In 1851, Los Angeles voters elected Dryden as the city's second city attorney, succeeding Benjamin Hayes. Dryden served one year. A Democrat, he ran for mayor in 1855, but he lost to Thomas Foster by a vote of 192 for Foster and 179 for Dryden.

Dryden was a police judge or a justice of the peace for Los Angeles County in those early years, although the dates are uncertain. In 1856, Dryden was elected Los Angeles County Judge, handling some criminal, as well as major civil and probate cases. He served as county judge until his death in 1869. According to one researcher, Clare Wallace of the Los Angeles Public Library, his judicial service "paralleled the years of violence and lawlessness when Los Angeles earned its reputation of being the toughest frontier town in the West."

An informally voluble, genial, and very profane man, Dryden conducted his courts pretty much after his own personality traits. Lawyers and jurymen appeared coatless, and wearing firearms, if they so desired. Solemnity was lacking. Inkstands, canes, chairs, and jackknives were hurled at opponents during altercations. Judge and attorneys engaged in violent disputes. Dryden himself was guilty of blasphemy from the bench.

Wallace wrote that she had found a "classic anecdote" in more than one source that, when two attorneys drew their "six-shooters" against each other, Dryden "got out of range of the blazing guns" and yelled angrily, "Shoot away damn you! and to hell with all of you!"

Another anecdote, reported in 1900, has Dryden, after a jury rendered a verdict freeing a man who had been accused of horse stealing, speaking to the defendant in Spanish.

The defense attorney asked Dryden what he had said, and he replied: "I told your client, sir, he was discharged and could go about his business." The attorney asked, "What is my client's business?" and, according to the tale, the answer was:

"Horse stealing! horse stealing!! horse stealing!!! by G—, sir," exploded the court, with increasing emphasis and volume on each repetition of the word.
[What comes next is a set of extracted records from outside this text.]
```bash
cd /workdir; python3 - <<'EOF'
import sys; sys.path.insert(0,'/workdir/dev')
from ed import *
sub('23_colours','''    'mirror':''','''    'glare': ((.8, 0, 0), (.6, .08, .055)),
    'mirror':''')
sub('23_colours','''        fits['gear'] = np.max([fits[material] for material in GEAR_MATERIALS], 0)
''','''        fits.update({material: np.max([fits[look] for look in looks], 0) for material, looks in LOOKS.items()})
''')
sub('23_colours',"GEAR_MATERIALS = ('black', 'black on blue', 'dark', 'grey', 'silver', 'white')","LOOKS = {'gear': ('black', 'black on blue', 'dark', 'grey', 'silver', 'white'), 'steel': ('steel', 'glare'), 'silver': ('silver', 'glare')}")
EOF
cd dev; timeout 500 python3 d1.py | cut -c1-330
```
Dryden was appointed to the Board of Education in 1859, 1862–66 and 1868.

===Private business===

Dryden built the first waterworks in Los Angeles, which distributed water from springs on his property, through a flume and into a brick reservoir in the Los Angeles Plaza. Frequent damage by floods impelled him to sell the system to a company that included fellow pioneers Prudent Beaudry and Solomon Lazard.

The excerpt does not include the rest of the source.